REFORMATTED anti-competition FINAL sm

Elements of Claim

A covenant not to compete is enforceable, though the courts  will interpret it narrowly and strictly. A court will restrain an  employee from working so long as the employer proves that:

1. The employer has a protectable interest in certain business  activity (definition);

2. The geographic restraint of competition is reasonable  (definition);

3. Time period of the restraint is reasonable (definition); and,

4. The absence of an undue hardship on the employee  (definition), and

5. The employer paid good and valuable consideration for the  non-compete clause (definition).

6. Most importantly, the court will balance or weigh the employer’s protectable interest versus burden of enforcement  on the employee/former employee.

Covenants in restraint of business activity are not favored, will  be strictly construed, and in the event of an ambiguity, will be  construed in favor of the worker. Richardson v. Paxton Co., 203  Va. 790, 795, 127 S.E.2d 113, 117 (1962). It is the employer’s  burden to prove that the restraint sought is no greater than  necessary to protect a legitimate business interest, is not  unduly harsh or oppressive in curtailing an employee’s ability to  earn a livelihood, and is reasonable in light of sound public  policy. Roanoke Engineering Sales Co., Inc. v. Rosenbaum, 223  Va.548, 552, 290 S.E.2d 882, 884 (1982).


Reasonable Restraints. 

If a restrictive covenant is supported by sufficient consideration  and is ancillary to an employment agreement, a worker’s   agreement not to compete against her employer upon leaving  employment will be upheld if the restraint is reasonable in terms  of length of time and geographic scope as to not create an  undue hardship on the employee.  Concord Orthopaedics  Professional Association v. Forbes, 142 N.H. 440, 444-45; 702  A.2d 1273 (1997); Smith, Batchelder & Rugg v. Foster, 119 N.H.  679, 406 A.2d 1310, 1312 (1979); Becker v. Bailey, 268 Md. 93,  299 A.2d 835, 838 (1973); Knoebel Mercantile Co. v. Siders, 165  Colo. 393, 439 P.2d 355, 358 (1968).

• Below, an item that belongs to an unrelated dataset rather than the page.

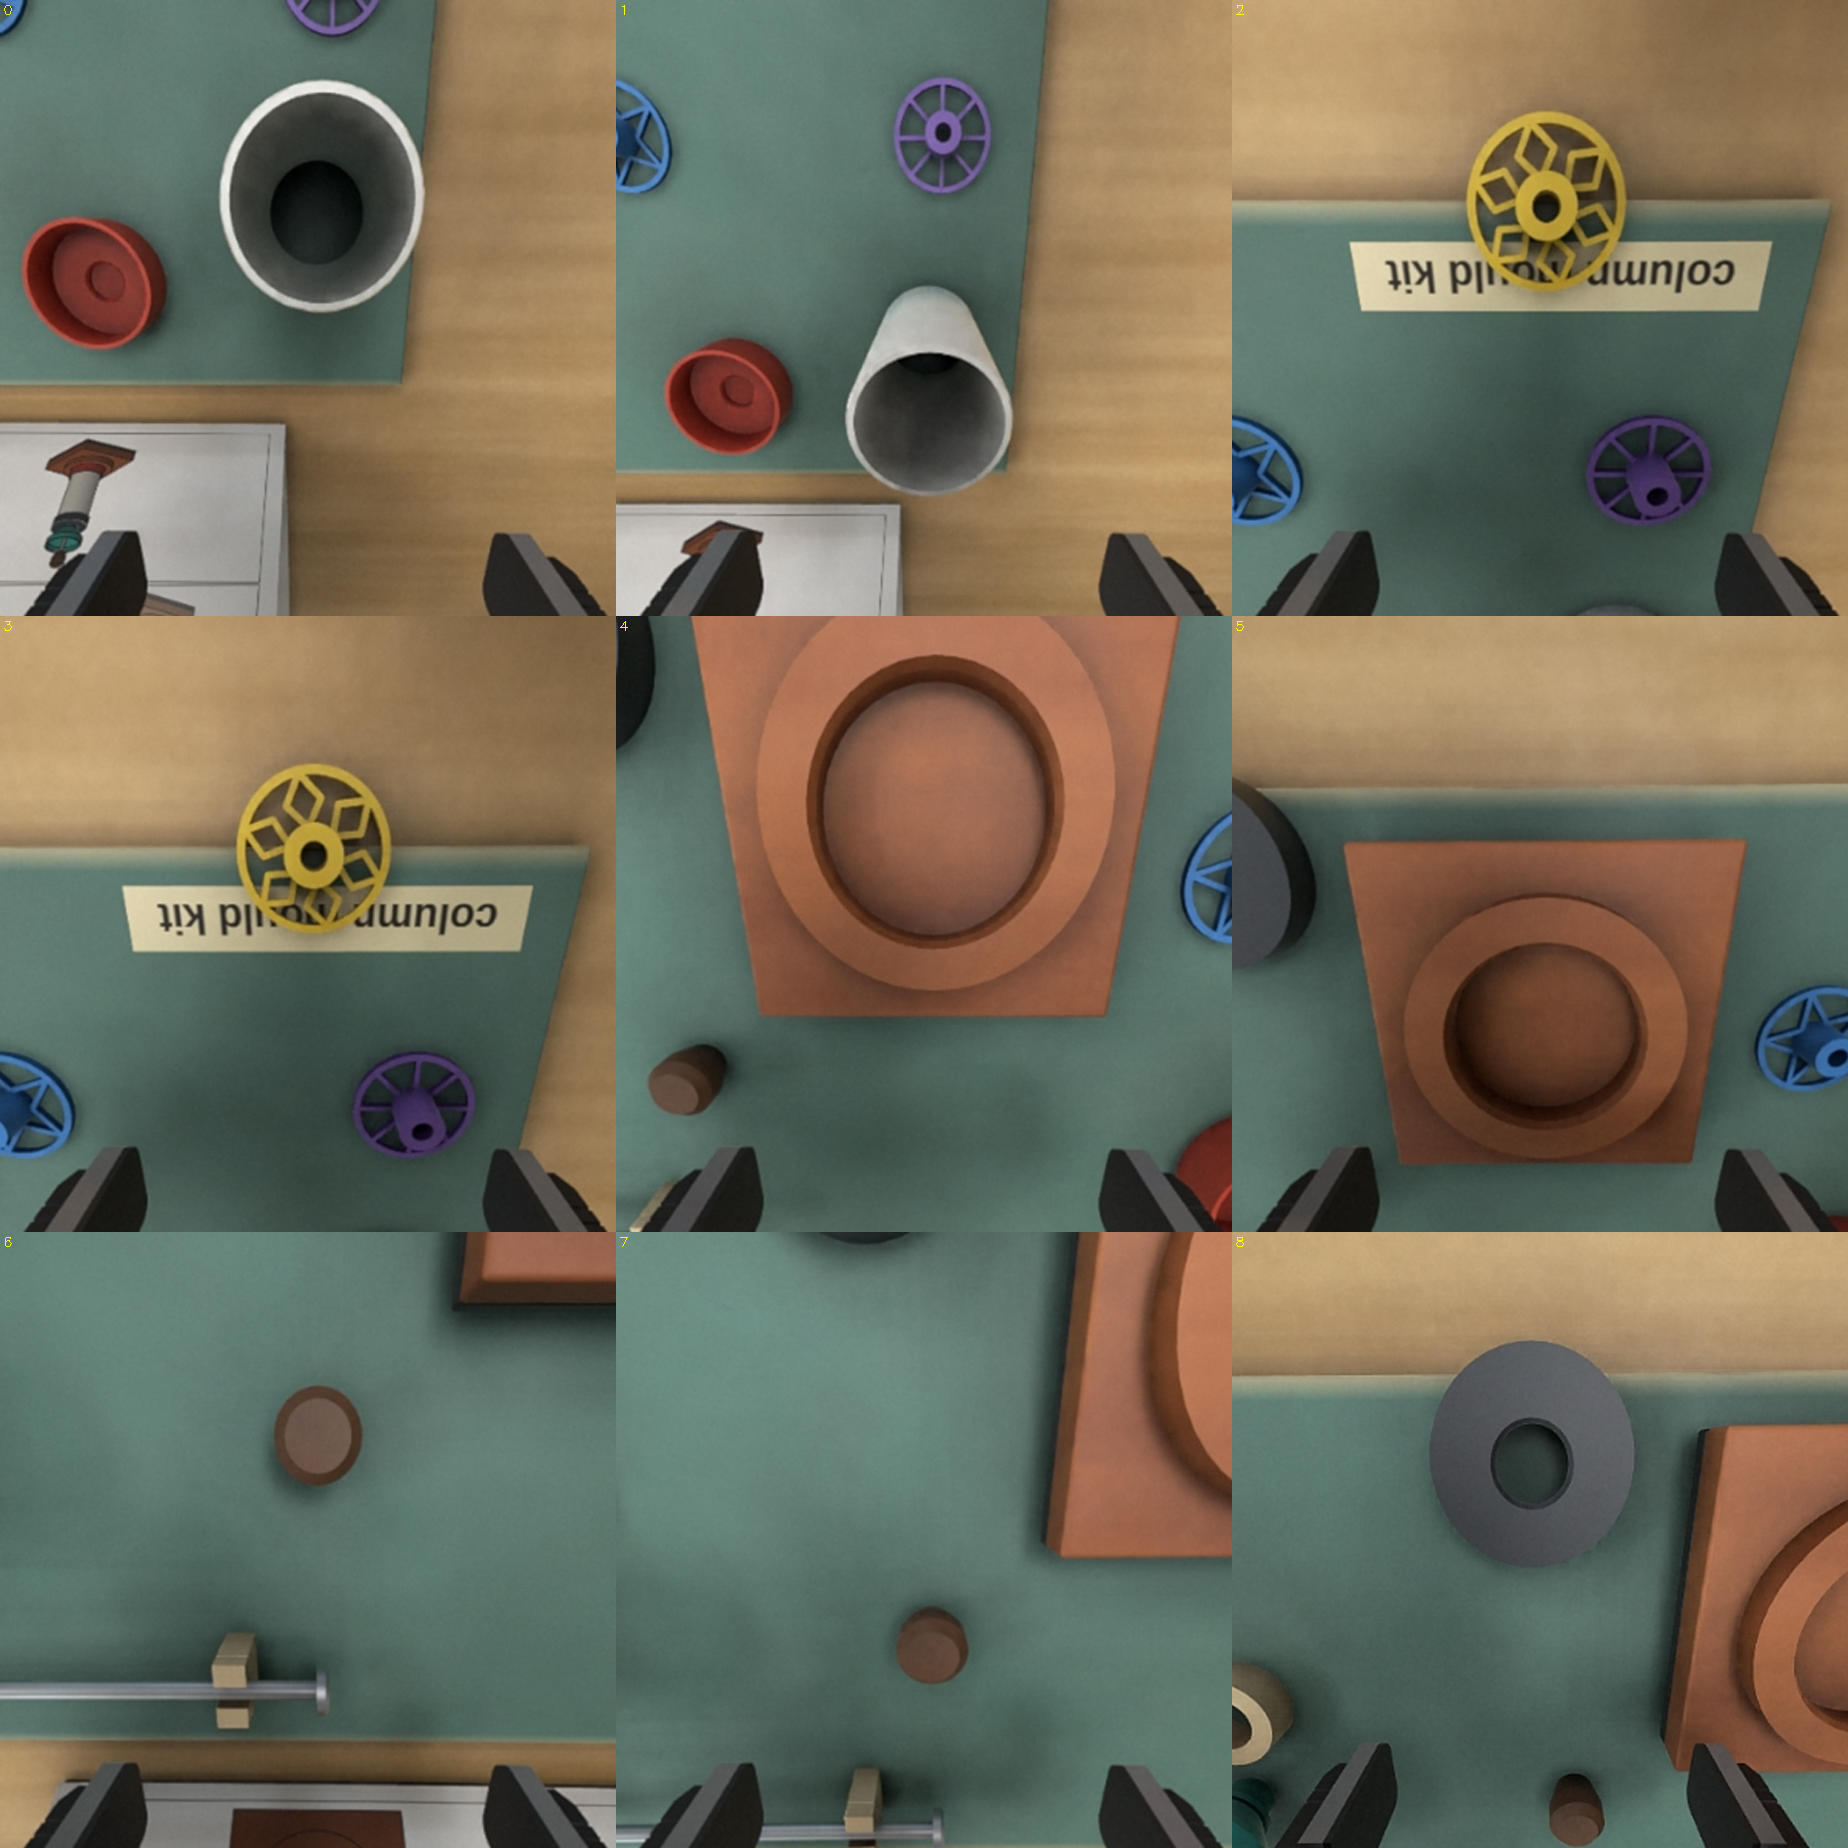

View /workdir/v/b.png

Restatement (Second) of Contracts

Section 186 of the RESTATEMENT (SECOND) OF CONTRACTS  provides that a promise is unenforceable on the grounds of  public policy if it is unreasonably in restraint of trade. A promise  is in restraint of trade if its performance would restrict the  promissor in the exercise of a gainful occupation. Such promises  are unreasonable if they are greater than needed to protect the  employer’s interests or the employer’s need is outweighed by  the hardship to the employee or the likely injury to the public.  RESTATEMENT § 188. See Ellis v. James V. Hurson, 565 A.2d  615, 618 (D.C. 1989).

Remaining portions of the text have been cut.